Violence against LGBTI people in Europe and central Asia reached its highest level last year, according to the annual report by ILGA-Europe, an advocacy group, published on Monday (20 February).
“Attacks on LGBTI people with a conscious and deliberate will to kill and injure have increased to unprecedented levels,” the report said, which is the 12th annual study looking at the human rights situation of LGBTI people in the region.
Activists link the rising attacks against LGBTI people to the spread of hate speech by politicians and religious leaders, and the instrumentalisation of LGBTI issues by politicians.

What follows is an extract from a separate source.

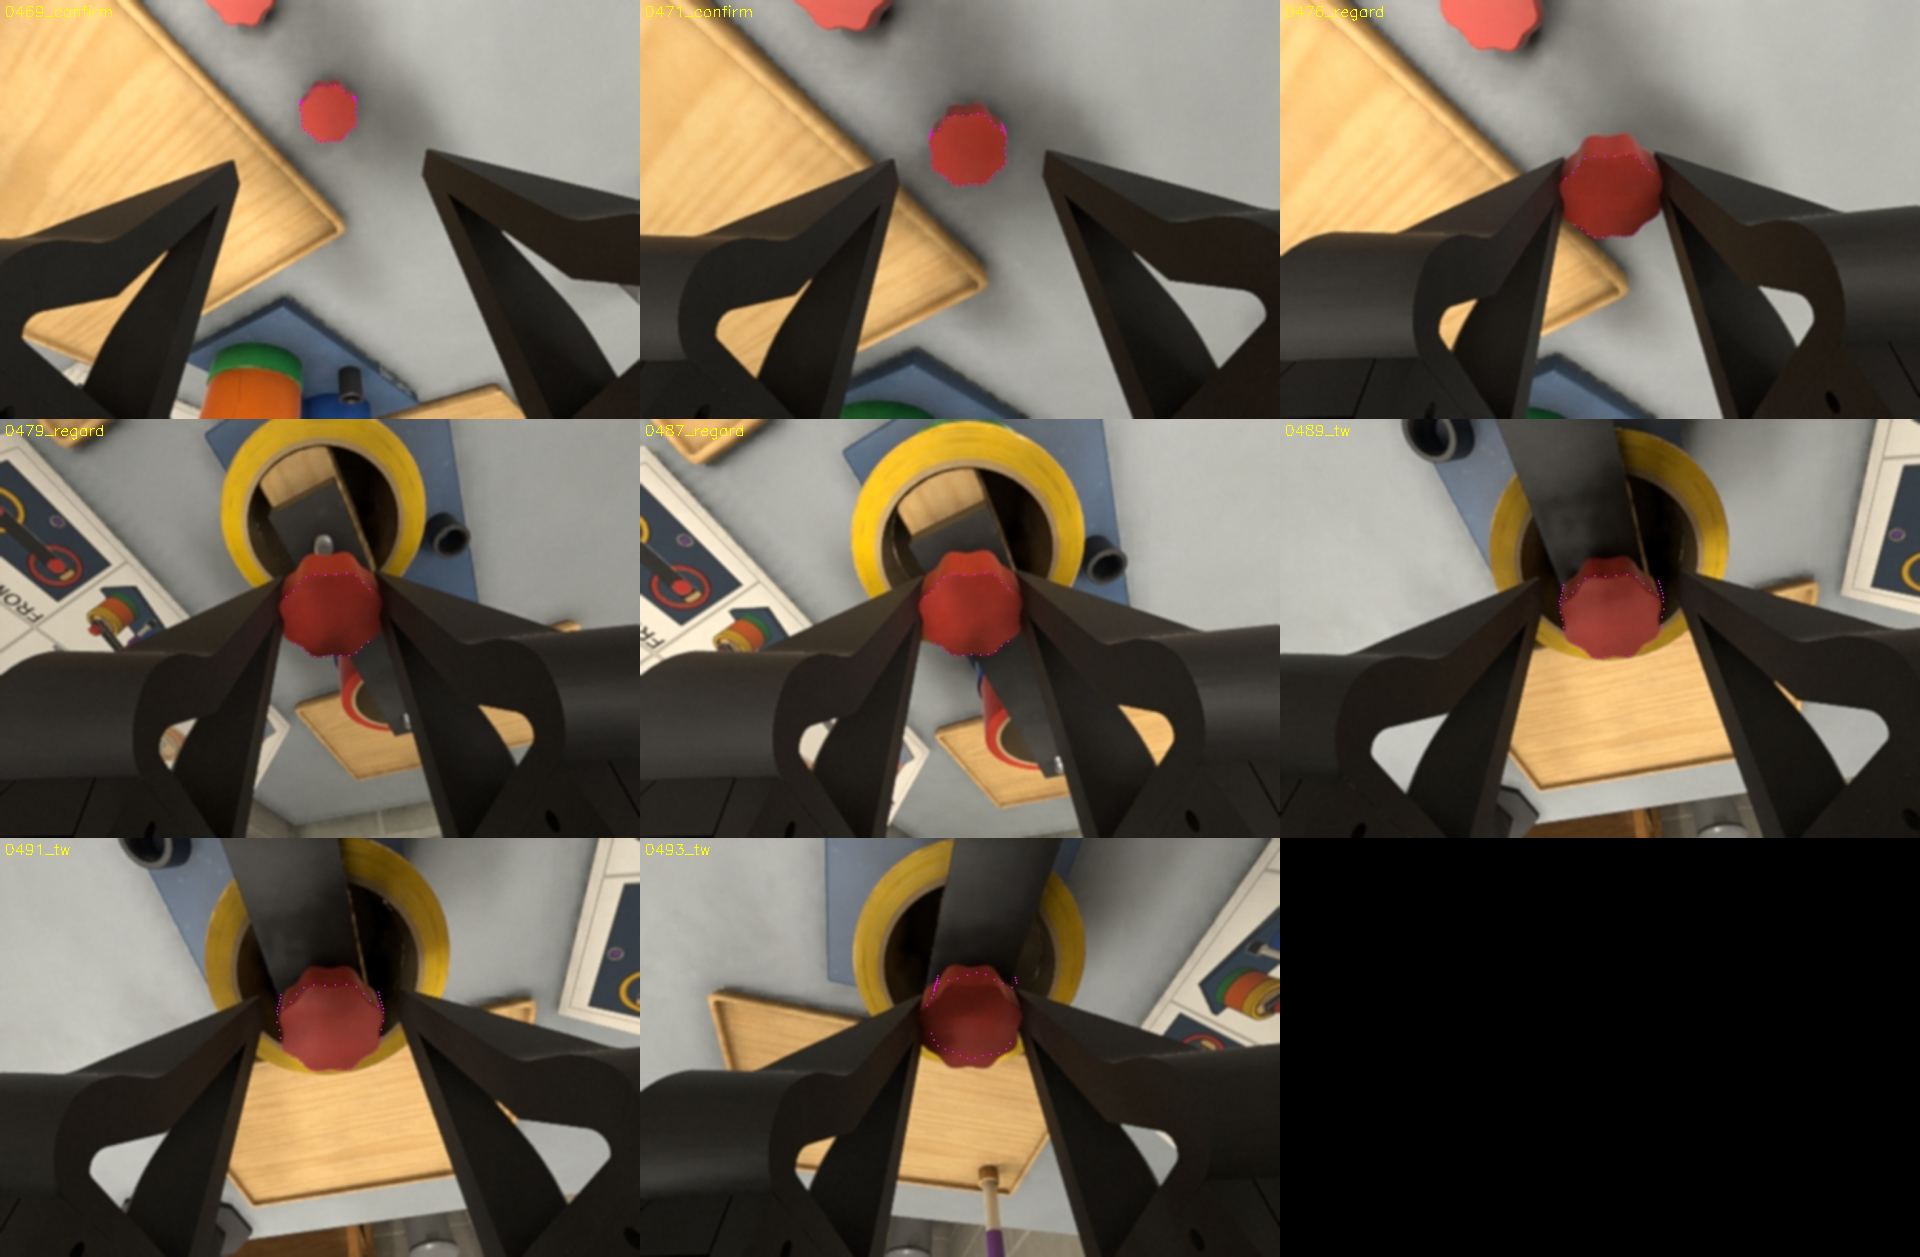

The report described a year of “planned, ferocious attacks” which happened “in the wake of rising and widespread hate speech from politicians, religious leaders, rightwing organisations and media pundits”, all of this making 2022 the most violent year against LGBTI people.
Two attacks on LGBTI bars in Norway and Slovakia last year left four people dead and 22 injured. Suicides are also on the rise.
Katrin Hugendubel, advocacy director of ILGA-Europe told reporters in Brussels on Monday that the rise in violence is not only happening in “a few bad countries”, or regions, but across the continent.
Hate speech against anti-LGBTI people by politicians was reported in 24 countries — including Austria, Belgium, Finland, Denmark, the Netherlands.
“Hate speech in all its forms translates into actual physical violence,” ILGA-Europe’s executive director Evelyne Paradis warned.
Anti-LGBTI hate crime is increasing in France, Germany, Hungary, Iceland, Ireland, Montenegro, the Netherlands, Portugal, Romania, Russia, Serbia, Spain, Switzerland, Turkey, Ukraine and the UK, according to the report.
“Antipathy for LGBTI people has been driven, and then exploited, for political gain,” according to ILGA-Europe, an umbrella organisation of over 600 organisations from 54 countries in Europe and central Asia.
The report identified education is a “growing battleground” in the resistance to LGBTI people and rights. Rightwing Italian premier, Giorgia Meloni has advocated for a ban on sex education in schools and the exclusion of LGBTI people in children’s books.
On the upside, the report finds growing support among societies for LGBTI people.
For instance, in Hungary, despite efforts to use anti-LGBTI sentiment by prime minister Viktor Orbán’s government, most Hungarians do not consider “homosexual propaganda” an important issue.
Citing some positive trends, the report notes that Cyprus, Ireland and Lithuania lifted of the prohibition on men who have sex with men from donating blood.
Advocates pointed to the need for better leadership that could withstand the rising violence against LGBTI people.
“Our leaders need to find ways to proactively fight the rise of hate speech, rather than finding themselves in the position of reacting to its consequences,” Paradis said.